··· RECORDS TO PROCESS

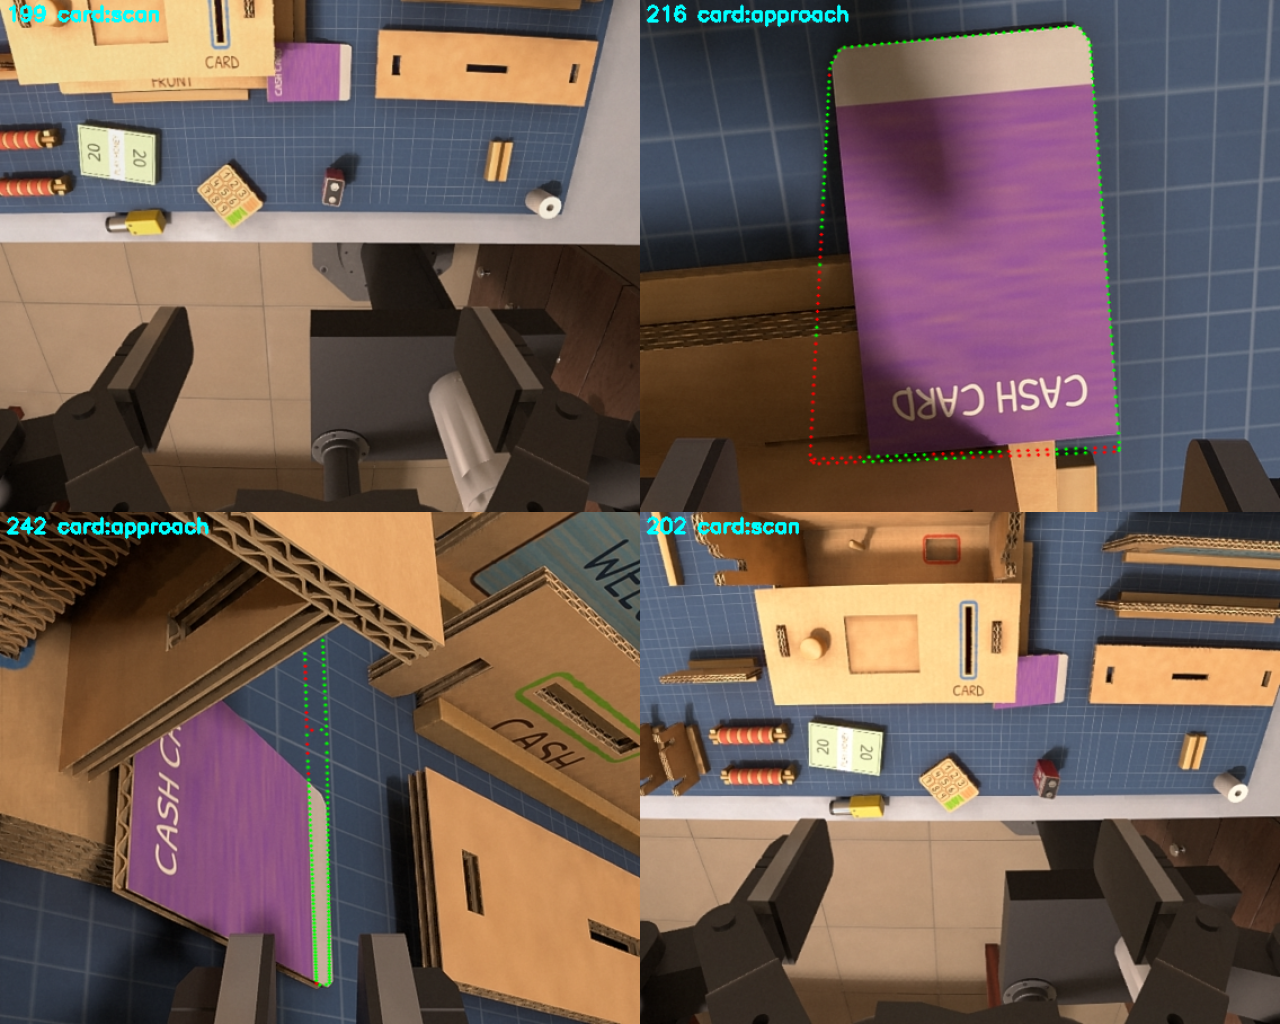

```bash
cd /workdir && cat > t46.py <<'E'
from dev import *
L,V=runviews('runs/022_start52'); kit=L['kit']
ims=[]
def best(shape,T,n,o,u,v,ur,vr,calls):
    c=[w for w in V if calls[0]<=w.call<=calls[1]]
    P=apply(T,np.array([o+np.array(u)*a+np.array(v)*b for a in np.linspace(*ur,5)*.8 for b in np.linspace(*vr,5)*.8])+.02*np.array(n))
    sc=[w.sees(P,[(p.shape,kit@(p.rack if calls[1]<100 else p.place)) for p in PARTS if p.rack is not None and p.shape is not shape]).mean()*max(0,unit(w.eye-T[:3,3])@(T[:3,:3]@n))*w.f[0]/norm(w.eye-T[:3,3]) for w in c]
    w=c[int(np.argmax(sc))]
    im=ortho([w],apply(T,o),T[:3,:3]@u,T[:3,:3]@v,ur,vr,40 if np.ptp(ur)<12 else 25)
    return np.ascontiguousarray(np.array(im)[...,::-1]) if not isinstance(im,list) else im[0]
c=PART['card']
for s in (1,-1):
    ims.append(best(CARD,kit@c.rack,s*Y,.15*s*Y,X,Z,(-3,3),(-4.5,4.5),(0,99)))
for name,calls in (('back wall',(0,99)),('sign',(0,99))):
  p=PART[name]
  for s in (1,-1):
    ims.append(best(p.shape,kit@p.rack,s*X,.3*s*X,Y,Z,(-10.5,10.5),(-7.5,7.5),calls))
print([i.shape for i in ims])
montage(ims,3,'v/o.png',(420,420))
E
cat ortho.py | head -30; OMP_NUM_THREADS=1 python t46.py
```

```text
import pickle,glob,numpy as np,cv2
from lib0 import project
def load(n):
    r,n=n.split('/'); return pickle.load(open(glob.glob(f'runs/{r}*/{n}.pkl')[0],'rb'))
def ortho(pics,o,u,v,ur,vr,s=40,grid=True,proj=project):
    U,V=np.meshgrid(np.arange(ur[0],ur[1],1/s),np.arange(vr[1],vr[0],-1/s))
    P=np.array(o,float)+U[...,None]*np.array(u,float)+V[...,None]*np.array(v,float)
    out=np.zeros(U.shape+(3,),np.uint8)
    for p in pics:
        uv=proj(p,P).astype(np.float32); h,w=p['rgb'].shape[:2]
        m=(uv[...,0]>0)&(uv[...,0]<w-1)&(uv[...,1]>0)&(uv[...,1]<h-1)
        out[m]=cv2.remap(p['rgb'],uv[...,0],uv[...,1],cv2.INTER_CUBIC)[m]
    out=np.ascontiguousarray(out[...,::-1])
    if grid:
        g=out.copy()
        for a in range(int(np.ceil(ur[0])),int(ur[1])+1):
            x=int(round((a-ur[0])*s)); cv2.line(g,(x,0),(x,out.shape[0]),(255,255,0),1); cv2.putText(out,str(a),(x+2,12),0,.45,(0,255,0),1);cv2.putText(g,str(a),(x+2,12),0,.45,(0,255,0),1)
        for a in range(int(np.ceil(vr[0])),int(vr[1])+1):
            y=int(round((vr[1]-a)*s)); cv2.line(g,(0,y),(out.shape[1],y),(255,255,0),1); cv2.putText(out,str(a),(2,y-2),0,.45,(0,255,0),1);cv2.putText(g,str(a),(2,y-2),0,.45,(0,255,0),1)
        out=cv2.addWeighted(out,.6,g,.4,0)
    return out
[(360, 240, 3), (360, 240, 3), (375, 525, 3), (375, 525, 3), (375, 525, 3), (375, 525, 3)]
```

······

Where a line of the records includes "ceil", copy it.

        for a in range(int(np.ceil(ur[0])),int(ur[1])+1):
        for a in range(int(np.ceil(vr[0])),int(vr[1])+1):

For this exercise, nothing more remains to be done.